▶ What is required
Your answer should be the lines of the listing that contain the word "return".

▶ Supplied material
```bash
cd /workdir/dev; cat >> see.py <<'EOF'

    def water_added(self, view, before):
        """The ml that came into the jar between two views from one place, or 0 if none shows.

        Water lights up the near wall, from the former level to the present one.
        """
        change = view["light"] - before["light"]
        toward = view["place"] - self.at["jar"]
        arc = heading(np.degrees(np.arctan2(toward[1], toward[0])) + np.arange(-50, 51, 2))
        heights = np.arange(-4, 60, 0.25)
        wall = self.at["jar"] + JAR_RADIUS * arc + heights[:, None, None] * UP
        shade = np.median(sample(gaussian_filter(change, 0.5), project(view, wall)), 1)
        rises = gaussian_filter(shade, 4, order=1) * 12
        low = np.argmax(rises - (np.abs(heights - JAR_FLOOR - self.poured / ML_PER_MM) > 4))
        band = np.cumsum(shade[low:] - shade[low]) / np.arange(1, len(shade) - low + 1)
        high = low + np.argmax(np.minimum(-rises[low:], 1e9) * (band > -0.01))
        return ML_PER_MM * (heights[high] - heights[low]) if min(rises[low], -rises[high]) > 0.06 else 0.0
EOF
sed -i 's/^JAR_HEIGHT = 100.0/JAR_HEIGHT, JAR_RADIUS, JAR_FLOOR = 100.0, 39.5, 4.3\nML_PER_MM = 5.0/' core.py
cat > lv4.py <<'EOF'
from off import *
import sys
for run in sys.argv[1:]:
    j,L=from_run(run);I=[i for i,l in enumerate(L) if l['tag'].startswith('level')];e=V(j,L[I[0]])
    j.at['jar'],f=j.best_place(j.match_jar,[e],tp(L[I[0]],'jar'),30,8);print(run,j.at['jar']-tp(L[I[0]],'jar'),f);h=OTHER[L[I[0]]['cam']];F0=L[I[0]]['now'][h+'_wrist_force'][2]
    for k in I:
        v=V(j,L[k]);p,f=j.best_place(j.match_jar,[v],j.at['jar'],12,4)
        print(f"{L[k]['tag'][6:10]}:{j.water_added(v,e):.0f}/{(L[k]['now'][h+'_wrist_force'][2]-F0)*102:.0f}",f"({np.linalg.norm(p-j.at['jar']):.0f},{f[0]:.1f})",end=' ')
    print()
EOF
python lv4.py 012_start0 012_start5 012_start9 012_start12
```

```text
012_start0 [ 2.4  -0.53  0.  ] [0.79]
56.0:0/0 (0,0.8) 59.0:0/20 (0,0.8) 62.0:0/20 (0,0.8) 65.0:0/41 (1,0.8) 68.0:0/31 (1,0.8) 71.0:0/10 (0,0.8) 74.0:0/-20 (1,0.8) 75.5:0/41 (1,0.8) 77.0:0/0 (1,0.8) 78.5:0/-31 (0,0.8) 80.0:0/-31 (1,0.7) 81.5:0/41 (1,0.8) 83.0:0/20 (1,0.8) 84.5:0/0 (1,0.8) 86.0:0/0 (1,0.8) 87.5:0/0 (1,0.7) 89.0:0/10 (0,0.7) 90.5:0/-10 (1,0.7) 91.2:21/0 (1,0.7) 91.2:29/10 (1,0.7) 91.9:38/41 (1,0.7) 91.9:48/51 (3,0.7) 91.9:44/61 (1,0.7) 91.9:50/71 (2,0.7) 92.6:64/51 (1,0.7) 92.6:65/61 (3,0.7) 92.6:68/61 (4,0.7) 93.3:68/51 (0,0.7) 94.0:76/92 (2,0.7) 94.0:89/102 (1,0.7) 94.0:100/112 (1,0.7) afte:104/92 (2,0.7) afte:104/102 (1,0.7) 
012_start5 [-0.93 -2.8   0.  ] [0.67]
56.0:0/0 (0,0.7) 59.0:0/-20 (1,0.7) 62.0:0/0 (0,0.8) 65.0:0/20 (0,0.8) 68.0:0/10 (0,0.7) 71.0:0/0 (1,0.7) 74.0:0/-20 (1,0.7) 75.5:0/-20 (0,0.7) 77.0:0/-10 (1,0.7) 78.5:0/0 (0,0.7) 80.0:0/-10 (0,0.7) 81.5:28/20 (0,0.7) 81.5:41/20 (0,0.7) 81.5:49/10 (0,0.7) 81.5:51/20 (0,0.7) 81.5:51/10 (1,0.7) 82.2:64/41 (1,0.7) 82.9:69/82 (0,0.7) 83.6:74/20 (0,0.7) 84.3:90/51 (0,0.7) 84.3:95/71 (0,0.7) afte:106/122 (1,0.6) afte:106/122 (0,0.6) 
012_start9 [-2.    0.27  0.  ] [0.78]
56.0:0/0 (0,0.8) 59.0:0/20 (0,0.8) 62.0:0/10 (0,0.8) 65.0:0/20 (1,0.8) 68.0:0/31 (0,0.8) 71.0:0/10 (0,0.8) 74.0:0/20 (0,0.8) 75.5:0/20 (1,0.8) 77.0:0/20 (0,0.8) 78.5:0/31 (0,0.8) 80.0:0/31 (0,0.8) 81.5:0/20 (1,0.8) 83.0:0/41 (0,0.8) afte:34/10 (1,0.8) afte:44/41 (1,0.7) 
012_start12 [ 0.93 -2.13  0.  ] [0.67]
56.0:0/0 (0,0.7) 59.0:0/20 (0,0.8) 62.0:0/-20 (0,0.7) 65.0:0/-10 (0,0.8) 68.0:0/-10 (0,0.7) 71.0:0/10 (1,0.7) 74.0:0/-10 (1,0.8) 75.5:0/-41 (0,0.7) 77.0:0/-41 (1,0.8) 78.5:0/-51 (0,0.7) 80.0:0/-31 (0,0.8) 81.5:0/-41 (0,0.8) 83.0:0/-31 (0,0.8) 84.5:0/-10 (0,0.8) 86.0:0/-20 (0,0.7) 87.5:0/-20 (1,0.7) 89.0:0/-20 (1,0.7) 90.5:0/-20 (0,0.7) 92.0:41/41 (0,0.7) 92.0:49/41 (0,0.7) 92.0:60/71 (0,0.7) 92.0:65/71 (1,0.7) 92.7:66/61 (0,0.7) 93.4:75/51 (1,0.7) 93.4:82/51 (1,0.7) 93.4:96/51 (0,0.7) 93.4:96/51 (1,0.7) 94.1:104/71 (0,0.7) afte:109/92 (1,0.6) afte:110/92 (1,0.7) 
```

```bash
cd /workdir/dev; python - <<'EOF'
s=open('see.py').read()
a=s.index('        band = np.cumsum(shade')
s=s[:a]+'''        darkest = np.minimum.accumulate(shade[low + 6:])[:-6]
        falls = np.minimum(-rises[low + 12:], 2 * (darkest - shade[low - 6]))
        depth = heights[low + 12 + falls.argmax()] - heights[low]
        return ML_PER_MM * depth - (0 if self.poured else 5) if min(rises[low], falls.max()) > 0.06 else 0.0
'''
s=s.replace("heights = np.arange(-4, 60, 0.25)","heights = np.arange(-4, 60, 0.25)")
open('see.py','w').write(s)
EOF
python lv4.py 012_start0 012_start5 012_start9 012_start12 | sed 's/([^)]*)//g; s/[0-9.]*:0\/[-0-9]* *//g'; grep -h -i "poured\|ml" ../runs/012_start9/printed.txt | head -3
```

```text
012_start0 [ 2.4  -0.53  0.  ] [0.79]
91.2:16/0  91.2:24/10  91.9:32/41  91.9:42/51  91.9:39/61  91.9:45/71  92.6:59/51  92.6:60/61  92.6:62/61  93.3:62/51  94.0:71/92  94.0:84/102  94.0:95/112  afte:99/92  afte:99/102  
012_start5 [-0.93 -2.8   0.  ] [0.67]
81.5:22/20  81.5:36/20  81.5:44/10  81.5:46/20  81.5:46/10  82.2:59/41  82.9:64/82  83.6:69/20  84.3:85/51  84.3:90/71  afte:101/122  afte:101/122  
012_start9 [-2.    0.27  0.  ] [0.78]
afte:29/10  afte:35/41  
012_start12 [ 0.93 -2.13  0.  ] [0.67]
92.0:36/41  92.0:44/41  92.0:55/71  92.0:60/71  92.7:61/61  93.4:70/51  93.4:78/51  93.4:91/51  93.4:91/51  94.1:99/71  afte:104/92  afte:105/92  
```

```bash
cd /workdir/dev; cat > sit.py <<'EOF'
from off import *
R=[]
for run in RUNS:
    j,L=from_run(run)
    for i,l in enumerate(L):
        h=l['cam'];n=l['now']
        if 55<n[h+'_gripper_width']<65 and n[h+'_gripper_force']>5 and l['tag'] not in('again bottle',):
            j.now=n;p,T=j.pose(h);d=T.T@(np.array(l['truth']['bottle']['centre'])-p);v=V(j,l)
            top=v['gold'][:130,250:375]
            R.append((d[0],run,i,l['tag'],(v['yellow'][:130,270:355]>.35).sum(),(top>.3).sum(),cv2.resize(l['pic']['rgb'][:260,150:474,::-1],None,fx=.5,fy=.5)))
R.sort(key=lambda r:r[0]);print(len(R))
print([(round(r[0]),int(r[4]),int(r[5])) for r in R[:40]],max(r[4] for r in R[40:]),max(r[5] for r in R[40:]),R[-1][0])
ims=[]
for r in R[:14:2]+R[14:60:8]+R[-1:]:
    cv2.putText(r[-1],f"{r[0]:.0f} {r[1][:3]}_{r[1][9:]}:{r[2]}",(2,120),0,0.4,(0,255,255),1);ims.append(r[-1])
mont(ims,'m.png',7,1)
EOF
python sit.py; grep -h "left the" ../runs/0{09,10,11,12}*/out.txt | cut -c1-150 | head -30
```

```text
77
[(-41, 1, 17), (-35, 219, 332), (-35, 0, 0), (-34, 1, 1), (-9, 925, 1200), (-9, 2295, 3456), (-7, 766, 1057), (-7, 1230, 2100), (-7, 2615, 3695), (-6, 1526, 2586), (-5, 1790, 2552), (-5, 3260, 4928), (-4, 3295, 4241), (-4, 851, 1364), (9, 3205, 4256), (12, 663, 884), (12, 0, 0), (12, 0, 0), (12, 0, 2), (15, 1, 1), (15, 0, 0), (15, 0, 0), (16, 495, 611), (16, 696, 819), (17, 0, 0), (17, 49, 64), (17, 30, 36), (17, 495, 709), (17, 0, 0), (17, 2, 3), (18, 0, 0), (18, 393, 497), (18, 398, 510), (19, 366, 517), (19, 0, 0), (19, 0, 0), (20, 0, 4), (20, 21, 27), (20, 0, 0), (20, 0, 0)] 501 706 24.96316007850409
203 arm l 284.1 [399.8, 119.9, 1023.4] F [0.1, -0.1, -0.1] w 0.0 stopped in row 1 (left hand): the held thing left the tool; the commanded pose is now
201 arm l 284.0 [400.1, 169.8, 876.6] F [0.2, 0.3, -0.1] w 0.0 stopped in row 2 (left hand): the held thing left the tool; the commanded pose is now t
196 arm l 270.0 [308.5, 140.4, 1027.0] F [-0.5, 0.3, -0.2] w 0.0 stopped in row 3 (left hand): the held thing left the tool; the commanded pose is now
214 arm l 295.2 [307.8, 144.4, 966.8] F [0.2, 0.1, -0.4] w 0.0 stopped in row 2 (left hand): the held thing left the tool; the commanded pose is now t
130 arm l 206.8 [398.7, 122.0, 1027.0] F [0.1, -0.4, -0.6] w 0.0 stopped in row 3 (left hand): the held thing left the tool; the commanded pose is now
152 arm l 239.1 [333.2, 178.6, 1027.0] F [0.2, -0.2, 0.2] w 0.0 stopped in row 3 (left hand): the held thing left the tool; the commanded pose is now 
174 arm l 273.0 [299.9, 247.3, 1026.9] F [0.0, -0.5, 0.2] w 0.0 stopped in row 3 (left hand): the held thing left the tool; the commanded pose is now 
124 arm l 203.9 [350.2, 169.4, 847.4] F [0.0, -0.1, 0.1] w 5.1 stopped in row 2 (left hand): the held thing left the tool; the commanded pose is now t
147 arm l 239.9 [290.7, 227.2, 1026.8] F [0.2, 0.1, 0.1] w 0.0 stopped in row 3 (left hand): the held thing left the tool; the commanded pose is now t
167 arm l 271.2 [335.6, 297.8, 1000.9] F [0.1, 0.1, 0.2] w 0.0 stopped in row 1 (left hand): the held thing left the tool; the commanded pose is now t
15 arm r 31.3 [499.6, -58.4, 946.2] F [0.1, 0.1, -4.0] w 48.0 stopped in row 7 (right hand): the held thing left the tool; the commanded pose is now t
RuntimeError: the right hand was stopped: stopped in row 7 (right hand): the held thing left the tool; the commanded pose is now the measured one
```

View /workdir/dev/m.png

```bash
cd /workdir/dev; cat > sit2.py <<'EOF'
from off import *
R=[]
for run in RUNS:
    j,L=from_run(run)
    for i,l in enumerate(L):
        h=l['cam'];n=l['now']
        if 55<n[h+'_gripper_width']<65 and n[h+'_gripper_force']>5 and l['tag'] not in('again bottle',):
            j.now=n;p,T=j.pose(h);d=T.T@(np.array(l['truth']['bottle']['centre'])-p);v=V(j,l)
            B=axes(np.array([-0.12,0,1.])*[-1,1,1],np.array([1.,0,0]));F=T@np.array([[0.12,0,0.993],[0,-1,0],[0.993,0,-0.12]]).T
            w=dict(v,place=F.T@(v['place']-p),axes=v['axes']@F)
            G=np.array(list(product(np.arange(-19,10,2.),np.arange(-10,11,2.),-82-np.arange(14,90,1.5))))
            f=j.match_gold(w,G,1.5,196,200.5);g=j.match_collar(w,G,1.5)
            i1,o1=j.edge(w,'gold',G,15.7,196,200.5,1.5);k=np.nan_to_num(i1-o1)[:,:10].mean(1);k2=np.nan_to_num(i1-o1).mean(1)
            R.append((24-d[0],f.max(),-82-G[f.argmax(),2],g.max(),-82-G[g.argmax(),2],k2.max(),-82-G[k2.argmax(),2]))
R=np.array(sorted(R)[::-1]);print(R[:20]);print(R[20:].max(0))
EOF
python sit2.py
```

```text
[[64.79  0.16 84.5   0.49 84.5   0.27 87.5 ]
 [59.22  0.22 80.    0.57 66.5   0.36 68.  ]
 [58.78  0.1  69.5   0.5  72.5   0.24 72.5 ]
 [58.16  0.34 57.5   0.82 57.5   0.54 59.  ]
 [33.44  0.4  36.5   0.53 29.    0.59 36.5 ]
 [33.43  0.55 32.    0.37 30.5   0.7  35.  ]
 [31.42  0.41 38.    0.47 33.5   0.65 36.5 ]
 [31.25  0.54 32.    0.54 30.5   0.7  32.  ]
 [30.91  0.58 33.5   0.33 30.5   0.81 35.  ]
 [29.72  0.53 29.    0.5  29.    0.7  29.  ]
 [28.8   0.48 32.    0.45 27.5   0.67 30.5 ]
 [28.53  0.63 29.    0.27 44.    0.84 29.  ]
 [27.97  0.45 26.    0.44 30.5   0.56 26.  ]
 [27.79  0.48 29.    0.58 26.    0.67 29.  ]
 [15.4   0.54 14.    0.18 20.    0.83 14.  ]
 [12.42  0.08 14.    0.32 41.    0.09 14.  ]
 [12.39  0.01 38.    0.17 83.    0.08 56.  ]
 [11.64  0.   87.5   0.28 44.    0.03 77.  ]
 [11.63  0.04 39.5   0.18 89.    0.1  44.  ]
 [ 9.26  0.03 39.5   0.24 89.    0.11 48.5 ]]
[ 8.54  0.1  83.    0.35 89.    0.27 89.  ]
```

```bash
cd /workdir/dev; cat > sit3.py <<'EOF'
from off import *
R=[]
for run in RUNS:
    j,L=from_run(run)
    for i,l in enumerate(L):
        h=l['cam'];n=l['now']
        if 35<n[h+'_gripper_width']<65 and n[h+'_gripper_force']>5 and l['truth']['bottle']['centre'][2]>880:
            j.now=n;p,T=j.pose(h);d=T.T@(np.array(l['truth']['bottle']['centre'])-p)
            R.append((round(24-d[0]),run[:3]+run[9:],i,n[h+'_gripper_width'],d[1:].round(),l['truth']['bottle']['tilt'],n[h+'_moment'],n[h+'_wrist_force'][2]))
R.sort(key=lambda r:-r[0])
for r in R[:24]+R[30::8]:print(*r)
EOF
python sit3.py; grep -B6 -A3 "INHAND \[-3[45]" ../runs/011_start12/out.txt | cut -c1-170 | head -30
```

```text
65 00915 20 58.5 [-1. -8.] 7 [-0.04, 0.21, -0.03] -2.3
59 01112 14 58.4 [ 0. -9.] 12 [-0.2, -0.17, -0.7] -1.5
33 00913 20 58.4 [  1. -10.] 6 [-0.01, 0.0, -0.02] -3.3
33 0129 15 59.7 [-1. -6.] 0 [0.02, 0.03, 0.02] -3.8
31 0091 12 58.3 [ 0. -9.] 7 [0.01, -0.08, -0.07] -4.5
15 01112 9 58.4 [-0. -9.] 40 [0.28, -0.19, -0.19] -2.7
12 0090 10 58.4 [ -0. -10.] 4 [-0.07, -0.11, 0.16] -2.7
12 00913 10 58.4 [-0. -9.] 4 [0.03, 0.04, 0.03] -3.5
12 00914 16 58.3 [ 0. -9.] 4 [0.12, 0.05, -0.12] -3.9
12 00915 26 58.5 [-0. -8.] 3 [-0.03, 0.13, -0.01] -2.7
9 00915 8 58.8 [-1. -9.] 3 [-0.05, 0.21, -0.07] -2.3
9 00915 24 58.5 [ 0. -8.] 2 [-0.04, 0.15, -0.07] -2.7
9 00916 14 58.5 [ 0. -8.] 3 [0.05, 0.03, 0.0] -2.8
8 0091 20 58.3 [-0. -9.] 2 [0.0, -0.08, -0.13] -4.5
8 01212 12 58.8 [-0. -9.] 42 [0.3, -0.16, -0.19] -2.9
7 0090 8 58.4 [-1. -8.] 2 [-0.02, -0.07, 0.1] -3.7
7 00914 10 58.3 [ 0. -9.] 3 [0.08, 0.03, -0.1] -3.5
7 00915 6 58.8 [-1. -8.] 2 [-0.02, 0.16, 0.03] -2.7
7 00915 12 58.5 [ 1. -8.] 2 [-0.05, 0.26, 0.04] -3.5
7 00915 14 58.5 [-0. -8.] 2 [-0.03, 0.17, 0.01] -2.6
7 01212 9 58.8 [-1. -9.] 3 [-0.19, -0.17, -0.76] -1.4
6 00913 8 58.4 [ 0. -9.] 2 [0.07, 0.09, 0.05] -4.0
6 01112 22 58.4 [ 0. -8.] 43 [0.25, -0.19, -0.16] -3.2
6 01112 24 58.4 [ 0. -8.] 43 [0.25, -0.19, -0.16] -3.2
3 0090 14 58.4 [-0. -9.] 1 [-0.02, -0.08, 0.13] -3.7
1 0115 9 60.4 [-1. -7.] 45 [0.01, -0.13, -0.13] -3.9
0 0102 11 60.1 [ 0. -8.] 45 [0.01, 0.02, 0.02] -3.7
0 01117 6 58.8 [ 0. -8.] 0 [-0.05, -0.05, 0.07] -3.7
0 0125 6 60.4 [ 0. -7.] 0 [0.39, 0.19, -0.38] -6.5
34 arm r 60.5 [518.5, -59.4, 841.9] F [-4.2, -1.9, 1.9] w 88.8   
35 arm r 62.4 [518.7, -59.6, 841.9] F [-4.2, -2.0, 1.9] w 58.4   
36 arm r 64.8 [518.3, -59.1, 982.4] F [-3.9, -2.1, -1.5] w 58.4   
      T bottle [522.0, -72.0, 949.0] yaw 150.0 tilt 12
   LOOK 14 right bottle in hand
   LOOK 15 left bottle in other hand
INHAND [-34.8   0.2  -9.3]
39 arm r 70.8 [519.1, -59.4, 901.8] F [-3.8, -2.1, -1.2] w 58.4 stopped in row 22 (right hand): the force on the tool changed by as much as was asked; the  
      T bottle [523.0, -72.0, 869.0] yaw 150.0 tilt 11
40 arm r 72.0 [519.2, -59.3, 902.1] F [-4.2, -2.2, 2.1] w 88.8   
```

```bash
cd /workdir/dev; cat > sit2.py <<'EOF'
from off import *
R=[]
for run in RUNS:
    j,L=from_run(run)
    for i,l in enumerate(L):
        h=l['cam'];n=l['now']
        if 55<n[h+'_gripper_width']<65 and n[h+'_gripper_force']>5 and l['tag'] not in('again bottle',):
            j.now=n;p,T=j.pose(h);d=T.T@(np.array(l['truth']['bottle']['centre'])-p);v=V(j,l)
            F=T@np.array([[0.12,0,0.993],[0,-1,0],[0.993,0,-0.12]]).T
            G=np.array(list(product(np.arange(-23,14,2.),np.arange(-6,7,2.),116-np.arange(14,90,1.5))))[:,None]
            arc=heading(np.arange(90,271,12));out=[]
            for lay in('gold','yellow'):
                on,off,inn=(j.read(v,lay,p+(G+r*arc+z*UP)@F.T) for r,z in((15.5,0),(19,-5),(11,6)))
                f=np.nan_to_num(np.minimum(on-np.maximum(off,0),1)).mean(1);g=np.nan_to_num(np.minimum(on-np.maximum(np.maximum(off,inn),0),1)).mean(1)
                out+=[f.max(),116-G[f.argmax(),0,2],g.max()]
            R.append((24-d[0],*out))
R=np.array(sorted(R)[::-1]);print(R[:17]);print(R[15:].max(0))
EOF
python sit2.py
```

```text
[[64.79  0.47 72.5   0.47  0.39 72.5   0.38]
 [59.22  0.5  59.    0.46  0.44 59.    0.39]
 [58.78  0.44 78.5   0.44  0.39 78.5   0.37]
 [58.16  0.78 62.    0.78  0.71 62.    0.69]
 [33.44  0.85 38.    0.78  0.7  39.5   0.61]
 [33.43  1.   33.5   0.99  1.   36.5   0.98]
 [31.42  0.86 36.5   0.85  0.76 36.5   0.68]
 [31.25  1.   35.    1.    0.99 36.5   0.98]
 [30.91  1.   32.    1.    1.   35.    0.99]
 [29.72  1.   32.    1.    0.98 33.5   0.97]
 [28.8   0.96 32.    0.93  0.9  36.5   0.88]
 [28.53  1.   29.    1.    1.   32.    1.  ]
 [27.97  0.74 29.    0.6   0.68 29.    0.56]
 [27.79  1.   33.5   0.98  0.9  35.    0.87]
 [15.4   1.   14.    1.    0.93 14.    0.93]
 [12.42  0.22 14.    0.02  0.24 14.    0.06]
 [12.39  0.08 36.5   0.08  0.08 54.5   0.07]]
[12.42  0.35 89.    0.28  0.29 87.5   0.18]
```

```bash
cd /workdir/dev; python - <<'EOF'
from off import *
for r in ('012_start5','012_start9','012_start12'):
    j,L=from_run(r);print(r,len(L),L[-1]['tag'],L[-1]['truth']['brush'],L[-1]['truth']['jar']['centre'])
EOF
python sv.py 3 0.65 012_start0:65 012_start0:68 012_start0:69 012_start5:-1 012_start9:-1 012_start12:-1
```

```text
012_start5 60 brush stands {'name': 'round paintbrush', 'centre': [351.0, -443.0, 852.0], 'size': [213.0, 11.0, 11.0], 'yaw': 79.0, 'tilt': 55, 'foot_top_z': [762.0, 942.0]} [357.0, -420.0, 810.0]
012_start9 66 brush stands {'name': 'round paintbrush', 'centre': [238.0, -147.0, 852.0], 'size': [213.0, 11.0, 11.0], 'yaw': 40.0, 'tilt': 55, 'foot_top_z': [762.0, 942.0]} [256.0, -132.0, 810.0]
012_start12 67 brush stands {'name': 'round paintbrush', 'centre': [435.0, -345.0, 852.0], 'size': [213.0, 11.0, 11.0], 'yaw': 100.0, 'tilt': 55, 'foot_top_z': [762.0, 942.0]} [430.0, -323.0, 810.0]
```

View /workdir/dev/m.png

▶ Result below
        return ML_PER_MM * (heights[high] - heights[low]) if min(rises[low], -rises[high]) > 0.06 else 0.0
        return ML_PER_MM * depth - (0 if self.poured else 5) if min(rises[low], falls.max()) > 0.06 else 0.0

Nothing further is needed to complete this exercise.